Here HF_i is the high-frequency read out signal, i.e. the symbol values of the read-out symbols recorded on the record carrier, and REF_i,el is the cluster-dependent reference level which can be calculated according to FIG. 3. This symbol detection method shows good simulation results up to densities of 2.0× BD (Blu-ray Disc).

A block diagram of a known symbol detector is schematically shown in FIG. 5. To calculate the cluster level a preferably fixed (so called) target response g_k can be used to calculate the reference levels in a calculation unit 1; for instance, the “2-to-1” response of FIG. 1 can be used as target response g_k. An (adaptive) equalizer 2 is mostly used to convert the incoming replay signal HF_k to a signal y_k that matches the target response g_k as good as possible. Advantageously, for 2D symbol detection the stripe-wise 2D Viterbi symbol detector 6 as described in European Patent Application 02292937.6 (PHNL 021237) is used, comprising a branch metric calculation unit 3 for calculation the branches β_m,n, a path metric calculation unit 4 and a back tracing unit 5 for obtaining the output symbol values a_k.

Another way is to use symbol decisions or preliminary symbol decisions to bin the HF samples HF_i according to their corresponding cluster type. There, an additional binning and averaging unit 7 is provided as shown in FIG. 6. The binned samples are averaged over a certain period of time to obtain an expected replay HF value for a particular cluster type that can be used as a reference level in the branch metric calculation. In this way the detector adapts (slowly) to the channel and (partly) replaces the need for an adaptive equalizer 1.

The latter approach can be modified into a procedure where the individual cluster levels are not separately adopted, but where the tap-values for linear and non-linear inter-symbol interference (ISI) are being adapted through channel estimation, from which set of parameters (more limited in number) the individual cluster levels are derived.

As has been explained above, the phase relation of symbols in neighbouring tracks is varying on a disc. Joint detection with a 2D Viterbi detector assuming a static symbol ordering cannot be applied. This makes a straightforward application of a 2D detector on a 1D disc format with the intention to benefit from the energy associated with radial cross-talk impossible.

A first, very straightforward solution would be to define a 1D format that has a fixed phase relation between adjacent tracks. In contrast to the 2D system the data is still organized in single spirals on the disc. Because in each circumference a ‘bit slip’ of a few bits (or symbols; 5.4 bits in the example given above) is present the amount of data that can be stored on one circumference of the disc will decrease for increasing radii.
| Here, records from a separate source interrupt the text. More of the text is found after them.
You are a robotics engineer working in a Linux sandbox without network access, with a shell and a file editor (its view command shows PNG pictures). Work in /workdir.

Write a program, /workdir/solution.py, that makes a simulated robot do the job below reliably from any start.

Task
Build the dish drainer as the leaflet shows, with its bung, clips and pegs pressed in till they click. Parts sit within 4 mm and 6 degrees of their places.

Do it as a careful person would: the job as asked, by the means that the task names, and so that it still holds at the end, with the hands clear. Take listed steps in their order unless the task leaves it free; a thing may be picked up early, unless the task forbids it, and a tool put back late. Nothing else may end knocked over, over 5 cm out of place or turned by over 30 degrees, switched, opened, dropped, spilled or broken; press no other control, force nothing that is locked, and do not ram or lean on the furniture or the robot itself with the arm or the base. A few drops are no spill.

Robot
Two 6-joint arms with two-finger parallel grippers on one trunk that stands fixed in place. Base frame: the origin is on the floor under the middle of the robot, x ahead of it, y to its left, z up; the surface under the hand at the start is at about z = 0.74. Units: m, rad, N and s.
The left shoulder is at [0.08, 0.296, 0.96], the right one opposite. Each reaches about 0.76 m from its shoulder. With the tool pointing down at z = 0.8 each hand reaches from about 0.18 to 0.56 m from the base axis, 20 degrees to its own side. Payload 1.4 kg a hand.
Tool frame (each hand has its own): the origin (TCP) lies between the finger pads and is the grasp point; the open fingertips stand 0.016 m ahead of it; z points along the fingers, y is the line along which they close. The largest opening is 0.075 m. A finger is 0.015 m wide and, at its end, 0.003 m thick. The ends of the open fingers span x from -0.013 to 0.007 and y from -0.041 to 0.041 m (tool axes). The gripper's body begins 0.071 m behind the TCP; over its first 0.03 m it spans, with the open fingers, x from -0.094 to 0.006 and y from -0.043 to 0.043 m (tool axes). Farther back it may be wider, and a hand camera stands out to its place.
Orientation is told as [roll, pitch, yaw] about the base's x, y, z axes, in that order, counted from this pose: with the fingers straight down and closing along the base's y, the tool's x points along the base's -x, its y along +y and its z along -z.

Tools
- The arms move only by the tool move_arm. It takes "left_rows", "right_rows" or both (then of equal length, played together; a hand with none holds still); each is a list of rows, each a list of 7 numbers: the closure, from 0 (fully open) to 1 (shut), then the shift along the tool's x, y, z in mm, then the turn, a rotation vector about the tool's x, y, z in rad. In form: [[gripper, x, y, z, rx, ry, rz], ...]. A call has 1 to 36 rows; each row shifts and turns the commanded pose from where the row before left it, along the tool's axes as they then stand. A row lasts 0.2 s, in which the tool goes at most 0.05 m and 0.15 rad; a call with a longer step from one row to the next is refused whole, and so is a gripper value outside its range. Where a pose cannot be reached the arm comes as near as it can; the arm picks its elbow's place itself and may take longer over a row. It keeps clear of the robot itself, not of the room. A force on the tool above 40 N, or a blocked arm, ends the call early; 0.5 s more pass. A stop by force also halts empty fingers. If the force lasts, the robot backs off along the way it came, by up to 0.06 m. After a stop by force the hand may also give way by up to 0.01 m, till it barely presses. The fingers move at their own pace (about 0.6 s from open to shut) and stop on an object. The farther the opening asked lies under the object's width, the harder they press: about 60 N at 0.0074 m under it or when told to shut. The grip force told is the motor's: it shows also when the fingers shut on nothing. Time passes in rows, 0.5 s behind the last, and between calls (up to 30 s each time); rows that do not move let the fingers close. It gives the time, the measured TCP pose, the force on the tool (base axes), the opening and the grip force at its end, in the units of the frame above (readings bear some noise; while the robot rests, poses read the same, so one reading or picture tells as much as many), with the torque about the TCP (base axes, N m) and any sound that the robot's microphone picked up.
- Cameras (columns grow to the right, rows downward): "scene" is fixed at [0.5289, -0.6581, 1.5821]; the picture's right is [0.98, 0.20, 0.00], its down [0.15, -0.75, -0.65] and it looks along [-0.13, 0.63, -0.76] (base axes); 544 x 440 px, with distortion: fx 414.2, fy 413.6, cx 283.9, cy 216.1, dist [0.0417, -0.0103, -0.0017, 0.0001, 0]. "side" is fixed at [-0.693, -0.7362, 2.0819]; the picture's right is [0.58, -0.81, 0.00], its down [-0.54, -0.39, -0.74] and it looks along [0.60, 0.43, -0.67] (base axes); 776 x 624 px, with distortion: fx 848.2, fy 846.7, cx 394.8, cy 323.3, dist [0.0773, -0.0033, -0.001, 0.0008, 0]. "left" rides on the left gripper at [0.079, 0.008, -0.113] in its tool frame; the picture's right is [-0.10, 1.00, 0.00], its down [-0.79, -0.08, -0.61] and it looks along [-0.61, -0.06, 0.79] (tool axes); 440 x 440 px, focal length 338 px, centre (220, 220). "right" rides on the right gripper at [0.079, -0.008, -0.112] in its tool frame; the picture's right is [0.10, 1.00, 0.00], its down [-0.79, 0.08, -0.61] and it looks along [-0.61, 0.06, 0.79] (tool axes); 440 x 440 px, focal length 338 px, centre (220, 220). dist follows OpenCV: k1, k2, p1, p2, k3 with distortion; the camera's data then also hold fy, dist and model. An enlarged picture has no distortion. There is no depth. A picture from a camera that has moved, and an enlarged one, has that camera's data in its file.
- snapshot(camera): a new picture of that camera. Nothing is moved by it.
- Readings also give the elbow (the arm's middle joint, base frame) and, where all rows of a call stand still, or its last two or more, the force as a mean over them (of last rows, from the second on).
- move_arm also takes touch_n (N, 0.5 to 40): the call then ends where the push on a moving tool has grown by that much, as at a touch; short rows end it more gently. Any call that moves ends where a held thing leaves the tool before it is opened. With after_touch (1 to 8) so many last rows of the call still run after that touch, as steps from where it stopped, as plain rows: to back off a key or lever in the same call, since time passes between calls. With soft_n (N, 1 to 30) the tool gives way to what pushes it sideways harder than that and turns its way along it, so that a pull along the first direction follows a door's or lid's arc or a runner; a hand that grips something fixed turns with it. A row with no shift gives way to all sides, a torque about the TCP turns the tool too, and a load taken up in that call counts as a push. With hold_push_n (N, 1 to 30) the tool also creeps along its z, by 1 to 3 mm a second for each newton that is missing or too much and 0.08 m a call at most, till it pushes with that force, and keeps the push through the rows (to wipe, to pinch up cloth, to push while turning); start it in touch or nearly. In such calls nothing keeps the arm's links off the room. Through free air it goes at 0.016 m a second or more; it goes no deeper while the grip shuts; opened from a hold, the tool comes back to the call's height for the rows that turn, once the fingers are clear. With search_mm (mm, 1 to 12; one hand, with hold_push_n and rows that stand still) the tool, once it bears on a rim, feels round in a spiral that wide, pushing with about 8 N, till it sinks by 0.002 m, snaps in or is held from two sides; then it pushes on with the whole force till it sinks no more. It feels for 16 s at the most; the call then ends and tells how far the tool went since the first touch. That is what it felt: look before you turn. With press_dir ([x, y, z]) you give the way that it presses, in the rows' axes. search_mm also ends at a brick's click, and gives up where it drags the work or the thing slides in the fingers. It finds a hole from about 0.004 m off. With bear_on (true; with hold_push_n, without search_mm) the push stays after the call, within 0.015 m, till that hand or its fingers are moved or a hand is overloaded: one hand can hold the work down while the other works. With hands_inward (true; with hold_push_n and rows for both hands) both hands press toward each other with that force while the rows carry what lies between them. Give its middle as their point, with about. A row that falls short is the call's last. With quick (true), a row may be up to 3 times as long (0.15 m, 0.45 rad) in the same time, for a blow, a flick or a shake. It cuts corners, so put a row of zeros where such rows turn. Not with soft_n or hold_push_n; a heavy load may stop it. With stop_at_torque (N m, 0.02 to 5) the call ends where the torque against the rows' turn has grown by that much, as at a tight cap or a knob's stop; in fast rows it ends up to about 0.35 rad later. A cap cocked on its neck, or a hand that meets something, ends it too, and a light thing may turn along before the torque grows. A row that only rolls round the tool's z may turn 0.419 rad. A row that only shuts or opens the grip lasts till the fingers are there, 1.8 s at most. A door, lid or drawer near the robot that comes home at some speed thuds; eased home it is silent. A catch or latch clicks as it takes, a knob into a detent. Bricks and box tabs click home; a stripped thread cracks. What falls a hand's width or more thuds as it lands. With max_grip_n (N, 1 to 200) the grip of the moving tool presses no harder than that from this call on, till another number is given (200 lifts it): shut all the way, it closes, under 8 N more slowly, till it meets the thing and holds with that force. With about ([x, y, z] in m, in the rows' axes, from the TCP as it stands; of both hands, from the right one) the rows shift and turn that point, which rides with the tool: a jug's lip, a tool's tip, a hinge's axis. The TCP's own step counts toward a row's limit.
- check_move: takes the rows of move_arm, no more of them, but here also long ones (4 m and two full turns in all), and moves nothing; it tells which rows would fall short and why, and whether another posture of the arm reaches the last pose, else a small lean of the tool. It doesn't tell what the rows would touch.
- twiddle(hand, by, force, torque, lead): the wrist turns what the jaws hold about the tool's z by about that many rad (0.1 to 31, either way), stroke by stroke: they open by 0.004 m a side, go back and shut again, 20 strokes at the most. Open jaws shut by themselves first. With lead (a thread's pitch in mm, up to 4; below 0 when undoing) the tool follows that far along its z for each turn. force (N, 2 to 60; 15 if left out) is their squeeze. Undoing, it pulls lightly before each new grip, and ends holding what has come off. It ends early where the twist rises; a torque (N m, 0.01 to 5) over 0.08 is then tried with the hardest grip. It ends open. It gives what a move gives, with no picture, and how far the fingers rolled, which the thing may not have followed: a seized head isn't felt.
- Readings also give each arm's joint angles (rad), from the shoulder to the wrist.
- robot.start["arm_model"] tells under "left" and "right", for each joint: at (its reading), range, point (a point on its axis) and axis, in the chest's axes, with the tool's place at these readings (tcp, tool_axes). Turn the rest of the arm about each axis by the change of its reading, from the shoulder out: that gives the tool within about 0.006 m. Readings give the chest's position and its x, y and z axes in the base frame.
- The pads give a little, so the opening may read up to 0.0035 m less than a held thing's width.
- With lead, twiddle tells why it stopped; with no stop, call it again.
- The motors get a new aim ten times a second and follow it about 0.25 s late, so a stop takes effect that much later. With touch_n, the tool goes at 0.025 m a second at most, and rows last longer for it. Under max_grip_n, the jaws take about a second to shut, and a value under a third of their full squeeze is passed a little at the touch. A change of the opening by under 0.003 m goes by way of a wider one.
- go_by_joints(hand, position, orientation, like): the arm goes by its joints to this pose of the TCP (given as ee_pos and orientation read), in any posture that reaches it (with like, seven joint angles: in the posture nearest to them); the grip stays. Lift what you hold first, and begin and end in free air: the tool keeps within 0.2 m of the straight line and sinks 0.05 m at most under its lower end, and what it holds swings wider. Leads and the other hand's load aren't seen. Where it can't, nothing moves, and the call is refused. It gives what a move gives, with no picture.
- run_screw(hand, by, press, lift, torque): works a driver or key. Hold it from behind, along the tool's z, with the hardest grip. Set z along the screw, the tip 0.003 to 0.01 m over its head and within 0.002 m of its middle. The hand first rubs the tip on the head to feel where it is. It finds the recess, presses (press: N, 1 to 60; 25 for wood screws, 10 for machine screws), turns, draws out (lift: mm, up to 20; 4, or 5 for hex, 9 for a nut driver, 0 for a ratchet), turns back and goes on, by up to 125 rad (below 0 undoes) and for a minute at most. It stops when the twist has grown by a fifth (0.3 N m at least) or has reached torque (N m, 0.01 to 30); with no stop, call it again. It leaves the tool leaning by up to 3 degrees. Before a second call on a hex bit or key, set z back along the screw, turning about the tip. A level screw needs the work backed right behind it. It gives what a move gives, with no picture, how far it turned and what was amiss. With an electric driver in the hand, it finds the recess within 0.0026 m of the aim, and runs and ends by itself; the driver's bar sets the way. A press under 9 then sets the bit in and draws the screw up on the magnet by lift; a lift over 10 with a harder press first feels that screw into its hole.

Therefore, it is likely that such a format will be a zoned format, where the zones are separated by so called guard bands. However, this solution has the disadvantage that it cannot be applied on the available 1D formats such as CD, DVD and BD.

A second solution that circumvents the above described disadvantage makes use of multiple spot read-out. In state-of-art cross-talk-cancellation (XTC) schemes, as for instance schematically shown in FIG. 7, the central track Tr₀ is read with a center spot, and adjacent tracks Tr₋₁, Tr₊₁, are read out with additional satellite spots. The resulting signal from the adjacent tracks is filtered and subtracted from the signal from the center spot. Filtering is done with a FIR filter 10 from which the coefficients are adapted in such a way as to minimize cross-correlation between the signal from the center spot and signals from the satellite spots (e.g. using an LMS algorithm 11 based on a criterion 12).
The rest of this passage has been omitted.